Waiting list grows as sexual assault centre awaits promised funding
Unprecedented backlog of survivors needing support as province puts off funding decision
The demand for counselling services at Niagara Sexual Assault Centre has reached unprecedented numbers, with more than 200 people on the wait list, and staff don’t know when relief will come.
Last March, the centre — it serves all of Niagara through its 24-hour crisis line, as well as its downtown St. Catharines office and outreach sites in Niagara Falls, Port Colborne, Welland and Fort Erie — was promised about $92,000 by the former Liberal government, which would help to cut down some of its growing wait list. It was part of a promised 33 per cent bump in funding for rape crisis centres across the province. However, that promised funding was put on hold when Doug Ford’s Progressive Conservative party was elected to form government.
Centres across the province were told they would be updated about the funding bump in September.
“September has come and gone and we’re still waiting to hear,” said Cheri Huys, volunteer coordinator with the centre.
The community, she said, is going through a very difficult time.
“There’s lots going on. There’s all the #MeToo stuff, there are some local cases going on here, too, and that really causes triggers for a lot of people,” she said, referencing high-profile local cases such as historic sexual assault allegations against businessman Jeff Cairns and a recent string of arrests related to a case in Port Colborne.
Huys said the organization has had numerous calls from women, and men, in Niagara who said they’ve had similar experiences, and while in some cases they may have sought help at the time, seeing it in the news and hearing about it in the community is triggering and makes things difficult again.
“As more and more cases, locally and nationally, come forward, individuals are directly impacted by that. We’ve seen our wait list grow exponentially,” she said. “Our wait list right now is much more than it was last year and more than the year before that. We’ve reached numbers we’ve never seen before for people waiting for services.”
Just a few years ago, if the centre’s list hit 50 people awaiting counselling, staff would go into panic mode. Now, there are more than 200 people facing a wait time of up to one year for services and Huys said without this promised funding, she doesn’t expect
things to change.
“We were very happy to hear about the ($92,000) funding because we thought we could hire another therapist, or possibly two therapists. That would definitely help with our huge wait list,” she said. “Now, we’re still waiting, none of us have any prediction about what this will look like for us. The region is in a crisis with this — we have a wait list that we’ve never seen before.”
The centre has an equivalent of two part-time and one full-time therapists to provide services at the downtown centre, as well as its outreach sites.

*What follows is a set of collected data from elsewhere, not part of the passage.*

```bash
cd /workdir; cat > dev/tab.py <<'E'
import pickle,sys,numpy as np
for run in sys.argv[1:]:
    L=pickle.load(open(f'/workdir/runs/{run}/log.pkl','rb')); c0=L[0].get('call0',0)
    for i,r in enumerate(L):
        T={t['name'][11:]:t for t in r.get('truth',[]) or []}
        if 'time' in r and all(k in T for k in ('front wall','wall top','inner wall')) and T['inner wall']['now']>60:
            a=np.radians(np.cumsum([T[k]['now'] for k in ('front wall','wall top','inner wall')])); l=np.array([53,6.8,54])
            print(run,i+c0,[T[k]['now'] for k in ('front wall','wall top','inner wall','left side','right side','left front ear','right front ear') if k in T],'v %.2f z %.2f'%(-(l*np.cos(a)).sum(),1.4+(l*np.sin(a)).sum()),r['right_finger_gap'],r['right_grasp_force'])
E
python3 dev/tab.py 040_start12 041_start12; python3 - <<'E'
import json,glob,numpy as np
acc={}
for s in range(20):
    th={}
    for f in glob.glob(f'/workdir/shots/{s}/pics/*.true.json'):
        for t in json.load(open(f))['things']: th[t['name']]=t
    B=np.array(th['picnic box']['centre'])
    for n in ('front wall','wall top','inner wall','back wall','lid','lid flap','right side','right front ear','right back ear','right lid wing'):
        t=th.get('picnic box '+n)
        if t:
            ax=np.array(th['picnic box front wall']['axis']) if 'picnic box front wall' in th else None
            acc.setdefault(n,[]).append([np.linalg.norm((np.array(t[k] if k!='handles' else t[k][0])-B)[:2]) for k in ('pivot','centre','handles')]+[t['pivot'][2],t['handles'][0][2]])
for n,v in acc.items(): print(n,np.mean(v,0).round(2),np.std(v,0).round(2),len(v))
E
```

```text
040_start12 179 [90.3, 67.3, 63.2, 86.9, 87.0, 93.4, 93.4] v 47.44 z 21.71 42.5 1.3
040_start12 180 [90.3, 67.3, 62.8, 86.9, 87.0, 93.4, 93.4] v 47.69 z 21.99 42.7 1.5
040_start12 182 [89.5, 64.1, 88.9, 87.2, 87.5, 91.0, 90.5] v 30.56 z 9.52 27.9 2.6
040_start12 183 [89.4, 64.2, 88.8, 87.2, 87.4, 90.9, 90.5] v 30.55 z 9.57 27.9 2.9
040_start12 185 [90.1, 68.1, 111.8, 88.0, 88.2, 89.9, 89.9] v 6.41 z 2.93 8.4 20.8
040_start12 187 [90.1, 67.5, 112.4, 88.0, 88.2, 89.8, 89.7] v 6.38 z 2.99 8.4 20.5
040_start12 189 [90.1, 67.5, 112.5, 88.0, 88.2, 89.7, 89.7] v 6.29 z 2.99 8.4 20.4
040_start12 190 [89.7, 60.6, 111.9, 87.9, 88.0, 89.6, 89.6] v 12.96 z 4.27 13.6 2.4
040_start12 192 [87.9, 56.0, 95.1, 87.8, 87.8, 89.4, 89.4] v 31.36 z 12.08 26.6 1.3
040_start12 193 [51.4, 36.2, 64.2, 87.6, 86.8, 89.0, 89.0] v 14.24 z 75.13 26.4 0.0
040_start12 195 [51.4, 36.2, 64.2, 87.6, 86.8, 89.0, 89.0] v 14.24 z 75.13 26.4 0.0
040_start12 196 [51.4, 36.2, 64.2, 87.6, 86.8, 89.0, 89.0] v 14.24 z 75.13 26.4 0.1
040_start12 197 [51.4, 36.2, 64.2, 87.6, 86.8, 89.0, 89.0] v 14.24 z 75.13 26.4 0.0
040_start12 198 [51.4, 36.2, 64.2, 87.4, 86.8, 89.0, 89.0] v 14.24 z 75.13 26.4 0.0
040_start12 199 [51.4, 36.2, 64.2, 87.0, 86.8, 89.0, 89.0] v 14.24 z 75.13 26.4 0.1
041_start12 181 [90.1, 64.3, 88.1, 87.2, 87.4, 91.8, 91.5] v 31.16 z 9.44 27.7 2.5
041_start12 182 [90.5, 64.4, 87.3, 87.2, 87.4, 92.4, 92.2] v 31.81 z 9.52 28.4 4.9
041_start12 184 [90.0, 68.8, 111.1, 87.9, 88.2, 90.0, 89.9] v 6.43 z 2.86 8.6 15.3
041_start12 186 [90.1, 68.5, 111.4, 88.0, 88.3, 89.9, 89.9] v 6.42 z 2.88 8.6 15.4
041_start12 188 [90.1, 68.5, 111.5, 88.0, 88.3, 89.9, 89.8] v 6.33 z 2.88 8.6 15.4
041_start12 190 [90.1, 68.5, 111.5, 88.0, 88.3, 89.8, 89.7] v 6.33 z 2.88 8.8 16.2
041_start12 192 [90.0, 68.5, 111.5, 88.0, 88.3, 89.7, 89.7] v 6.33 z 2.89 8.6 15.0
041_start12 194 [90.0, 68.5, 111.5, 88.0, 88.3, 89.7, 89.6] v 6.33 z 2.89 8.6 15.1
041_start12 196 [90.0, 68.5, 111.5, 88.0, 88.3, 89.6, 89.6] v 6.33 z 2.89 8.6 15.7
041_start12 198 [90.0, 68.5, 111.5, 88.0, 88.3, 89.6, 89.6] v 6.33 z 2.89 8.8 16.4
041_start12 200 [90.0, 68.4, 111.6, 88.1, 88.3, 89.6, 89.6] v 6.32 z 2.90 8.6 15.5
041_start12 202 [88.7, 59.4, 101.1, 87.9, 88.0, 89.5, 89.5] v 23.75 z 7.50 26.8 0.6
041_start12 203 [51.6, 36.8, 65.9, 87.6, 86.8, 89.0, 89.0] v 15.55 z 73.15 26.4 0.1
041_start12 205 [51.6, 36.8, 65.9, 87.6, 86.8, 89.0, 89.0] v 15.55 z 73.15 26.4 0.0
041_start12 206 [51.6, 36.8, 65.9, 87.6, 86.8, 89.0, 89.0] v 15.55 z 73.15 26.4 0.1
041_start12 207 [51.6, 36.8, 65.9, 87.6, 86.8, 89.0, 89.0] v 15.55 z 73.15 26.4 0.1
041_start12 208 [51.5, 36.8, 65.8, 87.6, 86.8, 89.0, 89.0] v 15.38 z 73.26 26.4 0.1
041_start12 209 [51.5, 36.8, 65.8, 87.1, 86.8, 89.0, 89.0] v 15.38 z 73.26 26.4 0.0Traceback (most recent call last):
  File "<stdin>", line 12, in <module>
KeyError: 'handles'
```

In the past, the outreach sites may have had a wait list of one, two or three people waiting. Those have grown, too, and now one site has 30 people waiting.
“We can’t keep up,” Huys said.
“We need more funding. We need the ability to hire more therapists so we can address people. When people call on the phone, they need help now.”
For people needing counselling, the options while they wait are limited. There is the 24-hour crisis line, but Huys is quick to point out that’s not counselling and it doesn’t help the survivors of sexual abuse and sexual violence do the trauma work they need to do.
“These people need therapy,” she said. The other option is private therapy, but that can be costly and is not feasible — financially — for everyone.
Two years ago, the average time spent on a wait list ranged from four to six months. Now, it’s 12 to 13 months.
“This funding would impact the wait list significantly. It’s difficult because we’re talking about, on average, about 30 requests a month we’re receiving
for services. That’s 30 individual people wanting or needing therapy,” Huys said.
On the wait list, approximately 25 per cent of the people waiting for counselling are in their 50s and 60s. It’s a figure that is staggering for St. Catharines MPP Jennie Stevens.
“It’s heartbreaking. Absolutely, heart-wrenching when you sit down and think about,” she said.
Stevens met with representatives from the Niagara Sexual Assault Centre and plans on bringing their concerns forward at Queen’s Park, she said.
Fellow NDP MPP Suze Morrison, who represents Toronto Centre, brought up the promised funding increase in October, reiterating the need for the increase promised by the Liberals.
Morrison spoke up in question period shortly after news broke that the new government would be disbanding an expert roundtable focused on ending violence
against women.
“Whether it’s a roundtable of experts or the promised funding, this is an important issue and it needs to be addressed,” said Stevens. “We need to do everything we can to end violence against women, to end sexual violence and to help those who have experienced it.”
Huys said the centre has also reached out to Niagara’s only PC MPP, Sam Oosterhoff, who represents Niagara West riding. They’d like to sit down to talk about the need for funding.
“This centre is one of its kind, the only one in Niagara that offers this kind of trauma therapy for free. The demand is great,” she said. “We provide very specialized trauma therapy for sexual abuse, incest and for sexual assault survivors as well. We need help.”
Calls to Oosterhoff’s office were not returned by press deadline.